Whole population, genome-wide mapping of hidden relatedness

  1. Alexander Gusev1,11,
  2. Jennifer K. Lowe2,3,4,
  3. Markus Stoffel5,
  4. Mark J. Daly3,6,7,
  5. David Altshuler3,4,7,
  6. Jan L. Breslow2,
  7. Jeffrey M. Friedman2,8,9, and
  8. Itsik Pe'er1,10,11
  1. 1Department of Computer Science, Columbia University, New York, New York 10027, USA
  2. 2The Rockefeller University, New York, New York 10065, USA
  3. 3Broad Institute of Harvard and MIT, Cambridge, Massachusetts 02142, USA
  4. 4Department of Molecular Biology, Massachusetts General Hospital, Boston, Massachusetts 02114, USA
  5. 5ETH Zurich, Zurich 8093, Switzerland
  6. 6Center for Human Genetic Research, Massachusetts General Hospital, Boston, Massachusetts 02114, USA
  7. 7Department of Medicine, Harvard Medical School, Boston, Massachusetts 02115, USA
  8. 8Department of Genetics, Harvard Medical School, Boston, Massachusetts 02115, USA
  9. 9Howard Hughes Medical Institute, Chevy Chase, Maryland 20815, USA
  10. 10Center for Computational Biology and Bioinformatics, New York, New York 10032, USA

    Abstract

    We present GERMLINE, a robust algorithm for identifying segmental sharing indicative of recent common ancestry between pairs of individuals.

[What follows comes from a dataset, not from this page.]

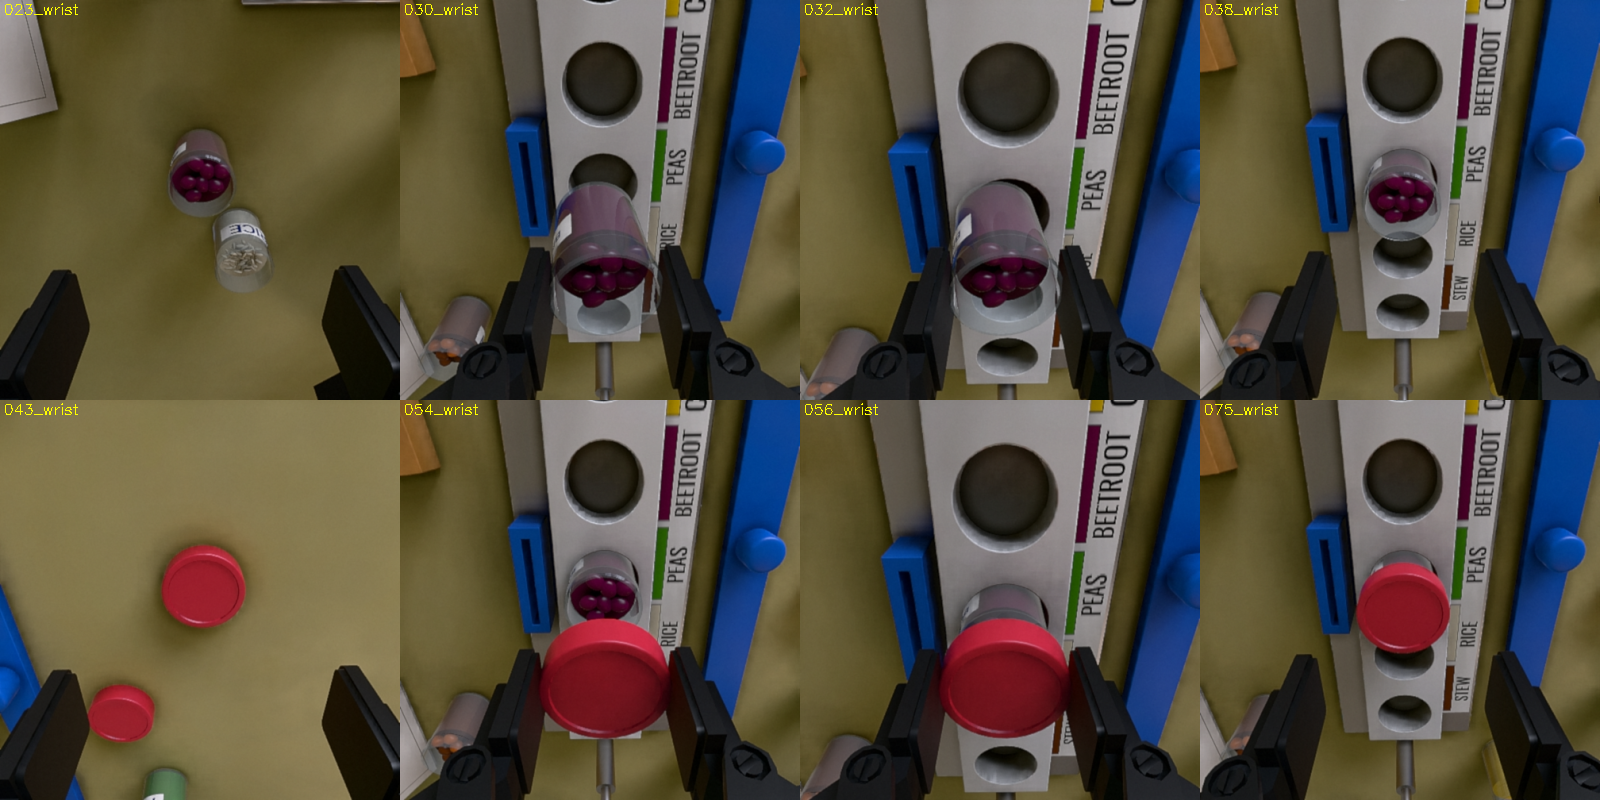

Unlike methods with comparable objectives, GERMLINE scales linearly with the number of samples, enabling analysis of whole-genome data in large cohorts. Our approach is based on a dictionary of haplotypes that is used to efficiently discover short exact matches between individuals. We then expand these matches using dynamic programming to identify long, nearly identical segmental sharing that is indicative of relatedness. We use GERMLINE to comprehensively survey hidden relatedness both in the HapMap as well as in a densely typed island population of 3000 individuals. We verify that GERMLINE is in concordance with other methods when they can process the data, and also facilitates analysis of larger scale studies. We bolster these results by demonstrating novel applications of precise analysis of hidden relatedness for (1) identification and resolution of phasing errors and (2) exposing polymorphic deletions that are otherwise challenging to detect. This finding is supported by concordance of detected deletions with other evidence from independent databases and statistical analyses of fluorescence intensity not used by GERMLINE.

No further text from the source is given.